The site was likely inhabited by the Kilamope and later Upano peoples, but not much is known about these cultures.
Pits and hearths were discovered in some of the earthen platforms, as well as jars, grindstones and burnt seeds, the authors told the BBC. The inhabitants also likely ate maize and sweet potatoes and brewed a kind of sweet beer called “chicha.”
First author Rostain was the first archaeologist to discover the site over two decades ago, but recent improvements in light detection and ranging (LIDAR) scans have allowed scientists to pierce through the dense Amazon canopy to view these ancient sites like never before.
This LIDAR mapping shows a landscape that still bears the evidence of human hands thousands of years later, even if there isn’t much in the way of material ruins.
While the Inca, for instance, built with stone, Amazonian societies typically didn’t have stone on hand to build with, so they built with mud, according to archaeologist José Iriarte, who wasn’t involved in the research.

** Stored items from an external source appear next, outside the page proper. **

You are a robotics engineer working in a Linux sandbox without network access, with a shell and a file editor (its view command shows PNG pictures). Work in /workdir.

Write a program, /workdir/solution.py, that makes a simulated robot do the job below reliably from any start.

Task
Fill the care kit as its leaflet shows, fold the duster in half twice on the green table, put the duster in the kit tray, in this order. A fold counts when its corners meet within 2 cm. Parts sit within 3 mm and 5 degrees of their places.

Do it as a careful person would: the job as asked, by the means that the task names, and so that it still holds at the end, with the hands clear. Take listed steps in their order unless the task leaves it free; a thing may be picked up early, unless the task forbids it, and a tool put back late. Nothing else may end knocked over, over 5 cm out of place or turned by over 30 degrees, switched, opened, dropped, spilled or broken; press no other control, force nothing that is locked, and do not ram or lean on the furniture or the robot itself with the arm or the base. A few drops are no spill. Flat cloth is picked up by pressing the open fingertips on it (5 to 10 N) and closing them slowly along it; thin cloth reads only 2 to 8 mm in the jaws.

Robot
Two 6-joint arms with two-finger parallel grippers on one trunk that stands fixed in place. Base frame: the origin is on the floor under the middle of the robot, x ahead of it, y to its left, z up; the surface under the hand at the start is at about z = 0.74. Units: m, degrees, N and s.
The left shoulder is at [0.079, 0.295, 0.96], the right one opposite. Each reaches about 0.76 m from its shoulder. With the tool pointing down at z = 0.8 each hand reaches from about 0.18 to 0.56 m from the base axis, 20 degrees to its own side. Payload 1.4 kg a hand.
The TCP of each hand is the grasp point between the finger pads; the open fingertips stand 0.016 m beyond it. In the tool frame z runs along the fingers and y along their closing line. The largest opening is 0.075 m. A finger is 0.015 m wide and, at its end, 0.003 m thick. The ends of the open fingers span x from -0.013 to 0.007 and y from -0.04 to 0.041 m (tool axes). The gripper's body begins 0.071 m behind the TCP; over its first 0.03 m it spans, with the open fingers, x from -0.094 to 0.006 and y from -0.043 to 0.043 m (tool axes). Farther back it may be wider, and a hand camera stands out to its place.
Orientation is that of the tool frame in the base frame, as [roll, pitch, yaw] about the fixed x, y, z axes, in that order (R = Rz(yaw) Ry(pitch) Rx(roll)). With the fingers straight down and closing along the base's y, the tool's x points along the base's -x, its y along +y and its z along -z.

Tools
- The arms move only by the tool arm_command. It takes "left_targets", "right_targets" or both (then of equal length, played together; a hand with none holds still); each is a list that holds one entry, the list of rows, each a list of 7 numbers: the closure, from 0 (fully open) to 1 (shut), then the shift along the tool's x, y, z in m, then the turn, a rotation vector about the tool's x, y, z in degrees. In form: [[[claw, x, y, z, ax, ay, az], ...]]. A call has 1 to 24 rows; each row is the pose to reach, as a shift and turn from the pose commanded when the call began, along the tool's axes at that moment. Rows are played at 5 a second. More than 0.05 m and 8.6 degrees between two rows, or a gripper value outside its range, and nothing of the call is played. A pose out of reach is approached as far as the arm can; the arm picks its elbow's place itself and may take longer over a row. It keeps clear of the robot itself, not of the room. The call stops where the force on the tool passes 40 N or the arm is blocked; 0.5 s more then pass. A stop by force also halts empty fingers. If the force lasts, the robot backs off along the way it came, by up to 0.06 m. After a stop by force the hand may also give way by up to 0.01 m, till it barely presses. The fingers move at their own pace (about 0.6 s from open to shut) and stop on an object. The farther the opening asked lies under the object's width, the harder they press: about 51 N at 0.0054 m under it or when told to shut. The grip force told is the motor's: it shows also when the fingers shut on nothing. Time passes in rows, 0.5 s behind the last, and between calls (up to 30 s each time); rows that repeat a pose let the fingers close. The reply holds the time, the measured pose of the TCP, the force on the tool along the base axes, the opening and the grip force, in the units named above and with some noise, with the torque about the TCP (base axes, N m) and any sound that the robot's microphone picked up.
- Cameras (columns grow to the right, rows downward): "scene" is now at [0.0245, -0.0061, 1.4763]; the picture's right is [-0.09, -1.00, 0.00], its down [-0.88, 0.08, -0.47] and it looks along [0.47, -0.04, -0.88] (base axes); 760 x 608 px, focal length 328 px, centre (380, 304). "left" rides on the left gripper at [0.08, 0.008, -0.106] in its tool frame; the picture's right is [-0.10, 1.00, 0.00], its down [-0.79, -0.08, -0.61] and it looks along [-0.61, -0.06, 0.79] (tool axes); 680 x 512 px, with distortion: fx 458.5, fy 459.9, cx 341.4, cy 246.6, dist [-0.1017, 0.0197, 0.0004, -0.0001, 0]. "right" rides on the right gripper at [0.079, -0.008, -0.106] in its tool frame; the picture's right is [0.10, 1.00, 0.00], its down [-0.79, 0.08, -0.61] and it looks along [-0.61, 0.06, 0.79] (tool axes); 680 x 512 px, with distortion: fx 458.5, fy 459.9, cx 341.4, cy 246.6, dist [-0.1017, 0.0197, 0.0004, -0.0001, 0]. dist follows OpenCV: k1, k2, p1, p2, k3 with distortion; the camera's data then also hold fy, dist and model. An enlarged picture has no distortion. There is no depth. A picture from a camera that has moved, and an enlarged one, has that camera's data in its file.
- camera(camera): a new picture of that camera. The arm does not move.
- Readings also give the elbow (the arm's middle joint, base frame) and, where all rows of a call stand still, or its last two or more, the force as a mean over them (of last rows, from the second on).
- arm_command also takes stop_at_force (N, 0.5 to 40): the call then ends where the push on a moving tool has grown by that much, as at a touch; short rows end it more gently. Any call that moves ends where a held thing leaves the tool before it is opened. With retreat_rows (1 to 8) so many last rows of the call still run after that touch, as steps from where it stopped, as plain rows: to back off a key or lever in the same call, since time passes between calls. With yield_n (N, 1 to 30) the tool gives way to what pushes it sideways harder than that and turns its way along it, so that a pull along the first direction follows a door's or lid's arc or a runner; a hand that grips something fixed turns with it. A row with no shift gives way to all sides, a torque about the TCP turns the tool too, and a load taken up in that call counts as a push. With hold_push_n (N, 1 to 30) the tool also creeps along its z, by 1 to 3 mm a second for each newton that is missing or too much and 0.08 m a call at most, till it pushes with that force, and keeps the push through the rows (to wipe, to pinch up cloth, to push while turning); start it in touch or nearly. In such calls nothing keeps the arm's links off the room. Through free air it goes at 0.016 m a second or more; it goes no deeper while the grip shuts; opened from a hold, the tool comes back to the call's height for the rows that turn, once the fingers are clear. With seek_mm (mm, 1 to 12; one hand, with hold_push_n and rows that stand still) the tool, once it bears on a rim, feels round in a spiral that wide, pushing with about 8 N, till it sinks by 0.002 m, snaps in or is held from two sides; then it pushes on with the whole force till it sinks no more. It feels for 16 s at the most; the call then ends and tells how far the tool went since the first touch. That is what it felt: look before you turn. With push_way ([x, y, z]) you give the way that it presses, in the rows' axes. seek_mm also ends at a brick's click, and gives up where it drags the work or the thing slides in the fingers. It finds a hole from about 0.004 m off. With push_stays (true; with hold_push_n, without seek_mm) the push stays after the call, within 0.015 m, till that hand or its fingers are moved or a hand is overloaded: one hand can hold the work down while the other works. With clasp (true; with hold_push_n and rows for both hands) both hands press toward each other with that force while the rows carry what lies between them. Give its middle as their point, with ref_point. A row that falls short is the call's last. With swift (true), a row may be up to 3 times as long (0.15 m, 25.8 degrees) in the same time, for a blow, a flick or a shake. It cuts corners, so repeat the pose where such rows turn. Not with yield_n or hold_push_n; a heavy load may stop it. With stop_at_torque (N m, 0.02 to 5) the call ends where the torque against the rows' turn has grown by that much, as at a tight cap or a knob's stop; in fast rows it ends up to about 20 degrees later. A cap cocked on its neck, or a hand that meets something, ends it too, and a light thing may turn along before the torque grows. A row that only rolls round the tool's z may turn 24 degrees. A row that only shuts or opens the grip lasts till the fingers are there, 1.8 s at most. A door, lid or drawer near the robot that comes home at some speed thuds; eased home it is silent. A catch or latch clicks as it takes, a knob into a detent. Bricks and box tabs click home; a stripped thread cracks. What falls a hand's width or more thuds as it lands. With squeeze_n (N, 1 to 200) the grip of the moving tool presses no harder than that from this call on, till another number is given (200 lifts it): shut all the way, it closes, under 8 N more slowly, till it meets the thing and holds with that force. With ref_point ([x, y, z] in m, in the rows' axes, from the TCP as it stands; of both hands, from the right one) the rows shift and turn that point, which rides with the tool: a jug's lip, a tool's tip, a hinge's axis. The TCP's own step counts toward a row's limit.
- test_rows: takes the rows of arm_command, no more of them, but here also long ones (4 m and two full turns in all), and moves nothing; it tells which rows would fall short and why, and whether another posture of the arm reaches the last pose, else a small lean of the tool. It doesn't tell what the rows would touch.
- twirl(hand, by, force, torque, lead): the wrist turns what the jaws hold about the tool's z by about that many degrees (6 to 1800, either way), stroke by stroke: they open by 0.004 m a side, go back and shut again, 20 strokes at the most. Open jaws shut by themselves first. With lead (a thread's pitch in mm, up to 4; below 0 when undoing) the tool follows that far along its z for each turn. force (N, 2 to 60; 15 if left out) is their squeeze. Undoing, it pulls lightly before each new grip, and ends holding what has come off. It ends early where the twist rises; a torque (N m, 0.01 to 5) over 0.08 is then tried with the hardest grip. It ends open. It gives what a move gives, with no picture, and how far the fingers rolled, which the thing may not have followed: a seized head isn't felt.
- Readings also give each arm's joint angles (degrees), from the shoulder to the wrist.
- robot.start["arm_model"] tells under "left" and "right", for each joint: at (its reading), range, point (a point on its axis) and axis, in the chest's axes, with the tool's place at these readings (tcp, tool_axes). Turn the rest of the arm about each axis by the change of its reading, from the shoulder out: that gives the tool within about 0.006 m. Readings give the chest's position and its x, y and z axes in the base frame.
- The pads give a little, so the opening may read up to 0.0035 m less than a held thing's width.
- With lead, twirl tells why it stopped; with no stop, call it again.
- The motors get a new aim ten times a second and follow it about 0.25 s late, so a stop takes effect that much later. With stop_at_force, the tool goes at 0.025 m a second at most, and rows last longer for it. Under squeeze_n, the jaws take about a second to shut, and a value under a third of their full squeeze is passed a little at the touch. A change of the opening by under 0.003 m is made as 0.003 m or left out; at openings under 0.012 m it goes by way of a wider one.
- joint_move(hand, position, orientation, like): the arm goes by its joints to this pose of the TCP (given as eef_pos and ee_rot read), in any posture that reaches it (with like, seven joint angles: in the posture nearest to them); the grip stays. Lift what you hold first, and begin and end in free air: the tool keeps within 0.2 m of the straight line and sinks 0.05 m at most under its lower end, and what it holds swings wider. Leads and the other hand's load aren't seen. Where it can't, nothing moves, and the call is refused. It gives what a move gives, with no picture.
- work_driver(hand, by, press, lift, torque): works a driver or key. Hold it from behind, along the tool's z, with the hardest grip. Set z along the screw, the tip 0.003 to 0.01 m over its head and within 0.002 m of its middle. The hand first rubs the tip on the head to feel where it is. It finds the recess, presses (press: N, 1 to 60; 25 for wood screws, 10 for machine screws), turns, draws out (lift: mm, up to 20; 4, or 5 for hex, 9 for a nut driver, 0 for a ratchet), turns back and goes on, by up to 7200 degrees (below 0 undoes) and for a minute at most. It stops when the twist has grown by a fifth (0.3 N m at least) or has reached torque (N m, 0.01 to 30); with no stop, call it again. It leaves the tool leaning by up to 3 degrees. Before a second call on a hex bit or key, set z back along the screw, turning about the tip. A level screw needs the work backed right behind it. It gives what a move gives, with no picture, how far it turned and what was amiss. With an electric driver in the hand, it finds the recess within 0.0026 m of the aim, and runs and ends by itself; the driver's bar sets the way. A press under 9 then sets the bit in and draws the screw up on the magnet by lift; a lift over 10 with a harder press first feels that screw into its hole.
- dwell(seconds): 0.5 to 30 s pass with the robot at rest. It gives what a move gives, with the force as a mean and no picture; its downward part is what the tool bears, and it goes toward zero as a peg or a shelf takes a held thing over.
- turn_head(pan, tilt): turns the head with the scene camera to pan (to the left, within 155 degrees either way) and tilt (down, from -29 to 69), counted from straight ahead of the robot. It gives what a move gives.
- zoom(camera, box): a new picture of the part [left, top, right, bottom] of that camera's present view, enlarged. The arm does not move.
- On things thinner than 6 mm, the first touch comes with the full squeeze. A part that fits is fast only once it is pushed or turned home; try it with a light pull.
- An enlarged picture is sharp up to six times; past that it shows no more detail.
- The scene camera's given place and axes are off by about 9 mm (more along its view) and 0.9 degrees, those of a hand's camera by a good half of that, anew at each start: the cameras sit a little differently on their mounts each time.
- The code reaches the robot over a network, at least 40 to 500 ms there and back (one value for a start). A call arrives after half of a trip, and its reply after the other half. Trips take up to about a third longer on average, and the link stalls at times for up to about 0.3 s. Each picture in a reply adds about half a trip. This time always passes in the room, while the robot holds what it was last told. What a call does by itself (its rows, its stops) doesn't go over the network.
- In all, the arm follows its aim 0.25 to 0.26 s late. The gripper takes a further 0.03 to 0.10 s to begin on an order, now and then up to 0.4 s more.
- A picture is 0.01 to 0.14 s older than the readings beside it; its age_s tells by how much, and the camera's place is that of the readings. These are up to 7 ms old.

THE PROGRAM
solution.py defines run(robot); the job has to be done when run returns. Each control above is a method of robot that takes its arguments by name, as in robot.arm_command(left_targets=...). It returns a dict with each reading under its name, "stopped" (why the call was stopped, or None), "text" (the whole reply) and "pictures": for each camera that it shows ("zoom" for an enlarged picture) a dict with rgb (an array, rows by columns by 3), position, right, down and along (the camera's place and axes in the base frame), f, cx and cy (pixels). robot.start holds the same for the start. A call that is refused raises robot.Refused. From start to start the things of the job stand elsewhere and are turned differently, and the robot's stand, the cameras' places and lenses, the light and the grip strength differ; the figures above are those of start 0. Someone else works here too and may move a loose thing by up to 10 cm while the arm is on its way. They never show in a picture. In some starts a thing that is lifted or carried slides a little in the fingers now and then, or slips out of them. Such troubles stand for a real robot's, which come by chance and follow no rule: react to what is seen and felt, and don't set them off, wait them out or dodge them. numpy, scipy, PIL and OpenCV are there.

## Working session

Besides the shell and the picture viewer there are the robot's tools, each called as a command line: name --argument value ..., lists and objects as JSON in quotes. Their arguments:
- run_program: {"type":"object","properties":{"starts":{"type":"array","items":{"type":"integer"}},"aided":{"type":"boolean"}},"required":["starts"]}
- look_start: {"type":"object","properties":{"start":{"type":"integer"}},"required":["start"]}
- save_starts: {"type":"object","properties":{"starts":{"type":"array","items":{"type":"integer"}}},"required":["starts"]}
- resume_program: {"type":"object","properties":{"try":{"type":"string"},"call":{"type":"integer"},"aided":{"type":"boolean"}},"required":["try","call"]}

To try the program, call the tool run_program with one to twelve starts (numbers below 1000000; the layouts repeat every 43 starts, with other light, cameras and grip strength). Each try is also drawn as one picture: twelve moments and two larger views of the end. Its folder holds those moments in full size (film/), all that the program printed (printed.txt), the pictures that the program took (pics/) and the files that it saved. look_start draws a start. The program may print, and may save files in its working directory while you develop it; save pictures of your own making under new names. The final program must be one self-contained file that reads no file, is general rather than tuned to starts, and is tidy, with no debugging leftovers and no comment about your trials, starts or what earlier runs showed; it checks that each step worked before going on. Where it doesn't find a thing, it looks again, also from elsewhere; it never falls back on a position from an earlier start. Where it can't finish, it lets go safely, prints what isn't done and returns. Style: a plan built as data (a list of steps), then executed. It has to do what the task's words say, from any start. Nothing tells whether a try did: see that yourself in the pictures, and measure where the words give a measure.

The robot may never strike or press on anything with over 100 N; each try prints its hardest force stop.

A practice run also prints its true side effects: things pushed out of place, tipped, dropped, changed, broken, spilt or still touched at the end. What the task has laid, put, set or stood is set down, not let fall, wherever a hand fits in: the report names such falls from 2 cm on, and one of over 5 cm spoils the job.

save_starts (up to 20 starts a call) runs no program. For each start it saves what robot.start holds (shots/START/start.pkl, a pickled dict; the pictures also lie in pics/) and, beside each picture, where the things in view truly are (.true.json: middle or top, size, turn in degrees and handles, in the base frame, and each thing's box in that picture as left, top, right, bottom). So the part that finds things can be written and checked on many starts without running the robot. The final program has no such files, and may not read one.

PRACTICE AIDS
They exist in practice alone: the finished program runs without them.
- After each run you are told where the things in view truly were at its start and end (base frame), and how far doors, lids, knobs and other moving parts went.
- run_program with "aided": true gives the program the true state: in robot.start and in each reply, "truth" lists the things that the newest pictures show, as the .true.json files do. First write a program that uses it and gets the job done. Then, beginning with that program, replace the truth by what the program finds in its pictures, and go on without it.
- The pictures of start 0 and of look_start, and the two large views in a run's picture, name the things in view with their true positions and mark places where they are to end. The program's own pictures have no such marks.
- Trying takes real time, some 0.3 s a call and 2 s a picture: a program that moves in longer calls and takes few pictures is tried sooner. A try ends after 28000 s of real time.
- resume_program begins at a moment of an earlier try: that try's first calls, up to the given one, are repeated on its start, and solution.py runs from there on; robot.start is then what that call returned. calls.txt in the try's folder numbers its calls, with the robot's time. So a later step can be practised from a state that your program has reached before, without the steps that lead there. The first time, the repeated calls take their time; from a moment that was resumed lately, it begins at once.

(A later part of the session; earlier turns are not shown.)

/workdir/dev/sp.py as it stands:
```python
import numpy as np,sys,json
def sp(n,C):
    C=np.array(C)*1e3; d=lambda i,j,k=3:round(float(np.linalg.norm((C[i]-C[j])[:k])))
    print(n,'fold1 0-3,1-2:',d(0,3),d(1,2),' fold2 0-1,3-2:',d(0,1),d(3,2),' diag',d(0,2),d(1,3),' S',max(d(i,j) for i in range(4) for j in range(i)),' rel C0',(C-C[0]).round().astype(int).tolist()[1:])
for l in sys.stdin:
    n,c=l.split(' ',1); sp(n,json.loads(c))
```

Iriarte told the BBC that the discovery of these cities is like discovering another Mayan civilization, “but with completely different architecture, land use, ceramics.”
The authors of the study write that they hope this research helps us “revise our preconceptions of the Amazonian world” and recognize the immense complexity and diversity of people in the Amazon.
“Such a discovery is another vivid example of the underestimation of Amazonia’s twofold heritage: environmental but also cultural, and therefore Indigenous,” the paper reads.